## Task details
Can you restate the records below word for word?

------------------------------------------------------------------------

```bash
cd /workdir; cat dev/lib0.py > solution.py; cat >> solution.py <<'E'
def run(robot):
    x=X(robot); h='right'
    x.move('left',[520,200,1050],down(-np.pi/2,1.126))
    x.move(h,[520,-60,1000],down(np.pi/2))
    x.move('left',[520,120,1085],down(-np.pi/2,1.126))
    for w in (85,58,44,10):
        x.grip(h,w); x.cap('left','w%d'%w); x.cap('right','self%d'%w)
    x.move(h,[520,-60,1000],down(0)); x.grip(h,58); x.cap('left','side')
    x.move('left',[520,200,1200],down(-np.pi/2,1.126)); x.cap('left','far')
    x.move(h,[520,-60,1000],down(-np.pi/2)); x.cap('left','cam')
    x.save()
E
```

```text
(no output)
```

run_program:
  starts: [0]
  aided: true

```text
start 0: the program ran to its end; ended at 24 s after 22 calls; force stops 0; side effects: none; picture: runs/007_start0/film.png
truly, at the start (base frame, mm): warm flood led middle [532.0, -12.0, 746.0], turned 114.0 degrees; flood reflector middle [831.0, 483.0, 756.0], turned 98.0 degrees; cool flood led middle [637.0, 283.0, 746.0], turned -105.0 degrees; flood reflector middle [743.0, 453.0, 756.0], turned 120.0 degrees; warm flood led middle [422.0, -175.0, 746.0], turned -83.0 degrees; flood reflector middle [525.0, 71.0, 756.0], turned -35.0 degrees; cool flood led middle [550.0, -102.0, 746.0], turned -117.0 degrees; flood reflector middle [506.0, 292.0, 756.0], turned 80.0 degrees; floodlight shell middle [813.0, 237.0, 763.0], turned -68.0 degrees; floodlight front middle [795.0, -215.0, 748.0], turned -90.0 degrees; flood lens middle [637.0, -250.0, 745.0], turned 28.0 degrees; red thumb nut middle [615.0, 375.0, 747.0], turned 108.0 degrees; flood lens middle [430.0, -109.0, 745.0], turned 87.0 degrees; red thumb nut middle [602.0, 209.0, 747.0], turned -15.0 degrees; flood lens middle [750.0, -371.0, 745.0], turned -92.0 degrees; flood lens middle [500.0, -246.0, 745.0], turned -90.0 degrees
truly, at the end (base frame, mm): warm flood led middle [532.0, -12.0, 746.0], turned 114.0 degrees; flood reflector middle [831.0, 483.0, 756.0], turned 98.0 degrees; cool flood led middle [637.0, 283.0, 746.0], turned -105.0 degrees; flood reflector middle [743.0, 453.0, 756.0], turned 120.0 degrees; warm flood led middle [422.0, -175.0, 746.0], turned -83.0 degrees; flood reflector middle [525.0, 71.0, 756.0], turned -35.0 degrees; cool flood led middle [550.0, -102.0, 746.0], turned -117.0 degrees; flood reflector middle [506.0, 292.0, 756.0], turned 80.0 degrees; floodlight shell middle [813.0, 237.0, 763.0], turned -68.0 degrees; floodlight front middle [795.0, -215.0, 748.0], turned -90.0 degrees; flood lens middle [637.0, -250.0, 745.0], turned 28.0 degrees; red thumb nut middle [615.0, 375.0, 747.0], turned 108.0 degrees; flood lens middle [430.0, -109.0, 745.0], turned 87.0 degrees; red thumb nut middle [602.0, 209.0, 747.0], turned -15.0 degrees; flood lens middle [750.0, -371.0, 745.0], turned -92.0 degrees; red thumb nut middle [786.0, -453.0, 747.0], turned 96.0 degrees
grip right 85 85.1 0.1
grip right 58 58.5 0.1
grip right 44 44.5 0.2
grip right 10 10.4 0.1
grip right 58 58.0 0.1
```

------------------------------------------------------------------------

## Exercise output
```bash
cd /workdir; cat dev/lib0.py > solution.py; cat >> solution.py <<'E'
def run(robot):
    x=X(robot); h='right'
    x.move('left',[520,200,1050],down(-np.pi/2,1.126))
    x.move(h,[520,-60,1000],down(np.pi/2))
    x.move('left',[520,120,1085],down(-np.pi/2,1.126))
    for w in (85,58,44,10):
        x.grip(h,w); x.cap('left','w%d'%w); x.cap('right','self%d'%w)
    x.move(h,[520,-60,1000],down(0)); x.grip(h,58); x.cap('left','side')
    x.move('left',[520,200,1200],down(-np.pi/2,1.126)); x.cap('left','far')
    x.move(h,[520,-60,1000],down(-np.pi/2)); x.cap('left','cam')
    x.save()
E
```

```text
(no output)
```

run_program:
  starts: [0]
  aided: true

```text
start 0: the program ran to its end; ended at 24 s after 22 calls; force stops 0; side effects: none; picture: runs/007_start0/film.png
truly, at the start (base frame, mm): warm flood led middle [532.0, -12.0, 746.0], turned 114.0 degrees; flood reflector middle [831.0, 483.0, 756.0], turned 98.0 degrees; cool flood led middle [637.0, 283.0, 746.0], turned -105.0 degrees; flood reflector middle [743.0, 453.0, 756.0], turned 120.0 degrees; warm flood led middle [422.0, -175.0, 746.0], turned -83.0 degrees; flood reflector middle [525.0, 71.0, 756.0], turned -35.0 degrees; cool flood led middle [550.0, -102.0, 746.0], turned -117.0 degrees; flood reflector middle [506.0, 292.0, 756.0], turned 80.0 degrees; floodlight shell middle [813.0, 237.0, 763.0], turned -68.0 degrees; floodlight front middle [795.0, -215.0, 748.0], turned -90.0 degrees; flood lens middle [637.0, -250.0, 745.0], turned 28.0 degrees; red thumb nut middle [615.0, 375.0, 747.0], turned 108.0 degrees; flood lens middle [430.0, -109.0, 745.0], turned 87.0 degrees; red thumb nut middle [602.0, 209.0, 747.0], turned -15.0 degrees; flood lens middle [750.0, -371.0, 745.0], turned -92.0 degrees; flood lens middle [500.0, -246.0, 745.0], turned -90.0 degrees
truly, at the end (base frame, mm): warm flood led middle [532.0, -12.0, 746.0], turned 114.0 degrees; flood reflector middle [831.0, 483.0, 756.0], turned 98.0 degrees; cool flood led middle [637.0, 283.0, 746.0], turned -105.0 degrees; flood reflector middle [743.0, 453.0, 756.0], turned 120.0 degrees; warm flood led middle [422.0, -175.0, 746.0], turned -83.0 degrees; flood reflector middle [525.0, 71.0, 756.0], turned -35.0 degrees; cool flood led middle [550.0, -102.0, 746.0], turned -117.0 degrees; flood reflector middle [506.0, 292.0, 756.0], turned 80.0 degrees; floodlight shell middle [813.0, 237.0, 763.0], turned -68.0 degrees; floodlight front middle [795.0, -215.0, 748.0], turned -90.0 degrees; flood lens middle [637.0, -250.0, 745.0], turned 28.0 degrees; red thumb nut middle [615.0, 375.0, 747.0], turned 108.0 degrees; flood lens middle [430.0, -109.0, 745.0], turned 87.0 degrees; red thumb nut middle [602.0, 209.0, 747.0], turned -15.0 degrees; flood lens middle [750.0, -371.0, 745.0], turned -92.0 degrees; red thumb nut middle [786.0, -453.0, 747.0], turned 96.0 degrees
grip right 85 85.1 0.1
grip right 58 58.5 0.1
grip right 44 44.5 0.2
grip right 10 10.4 0.1
grip right 58 58.0 0.1
```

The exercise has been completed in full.